Il reste à évoquer une autre évolution possible. Serpent de mer depuis 1983, le projet de monnaie unique à l’échelle de la Communauté Economique des États de l’Afrique de l’Ouest (CEDEAO), a été renvoyé à l’horizon 2020. L’objectif est d’impulser les échanges intrarégionaux encore trop modestes et de créer une solidarité au sein de la zone. Certes les marchés financiers sur le continent sont étroits mais les possibilités de mettre à profit les effets bénéfiques de la régionalisation sont probablement plus grandes en Afrique que partout ailleurs dans le monde.

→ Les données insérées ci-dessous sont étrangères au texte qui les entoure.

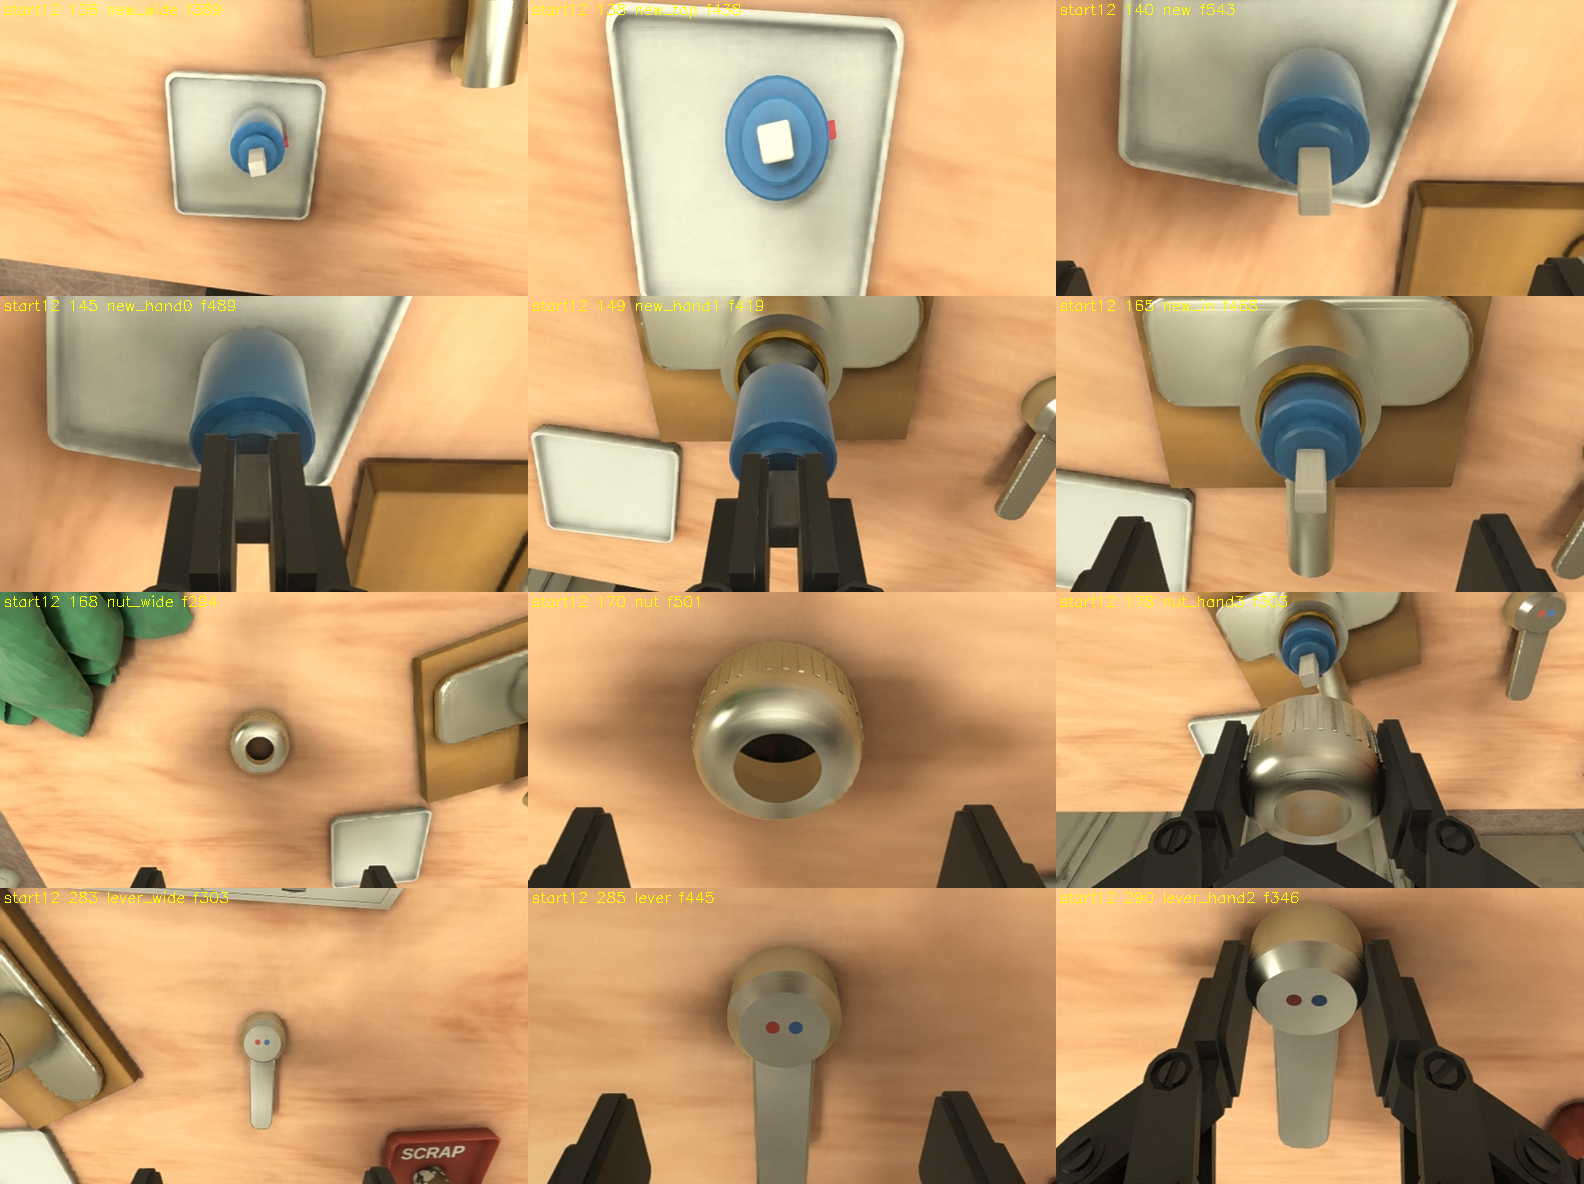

Un tel élargissement ne pourra se faire que par étapes, au fur et à mesure de la maturation des économies concernées, et aussi des conquêtes démocratiques pour construire un ordre social plus ouvert.
La politique économique appelle une palette large d’instruments. La question centrale est celle du processus d’« endogénéisation financière ». Rien ne saura remplacer l’effort d’accumulation sur la base de l’épargne et des rentes intérieures, avant toute chose. L’Afrique ne pourra pas répondre à ses besoins de financement en d’infrastructures et en services sociaux exclusivement par l’intermédiaire de l’aide extérieure et par le financement sur les marchés internationaux. La mobilisation des ressources pourra notamment s’opérer par l’impôt. C’est le moyen le plus efficace et pérenne d’élargir l’espace budgétaire. La répartition de la charge se concentre encore sur les exportations et sur les importations, sur les chiffres d’affaires et les revenus d’un petit nombre d’opérateurs. C’est dire la marge de progression possible.
Le franc CFA n’est ni ange ni démon. Des propositions de réforme peuvent conduire à un changement vertueux du système en place. Une responsabilité que doivent assumer les dirigeants africains. Mais que la France peut faciliter par un discours plus cohérent, conforme à son nouveau discours sur « l’Afrique, le continent d’avenir ».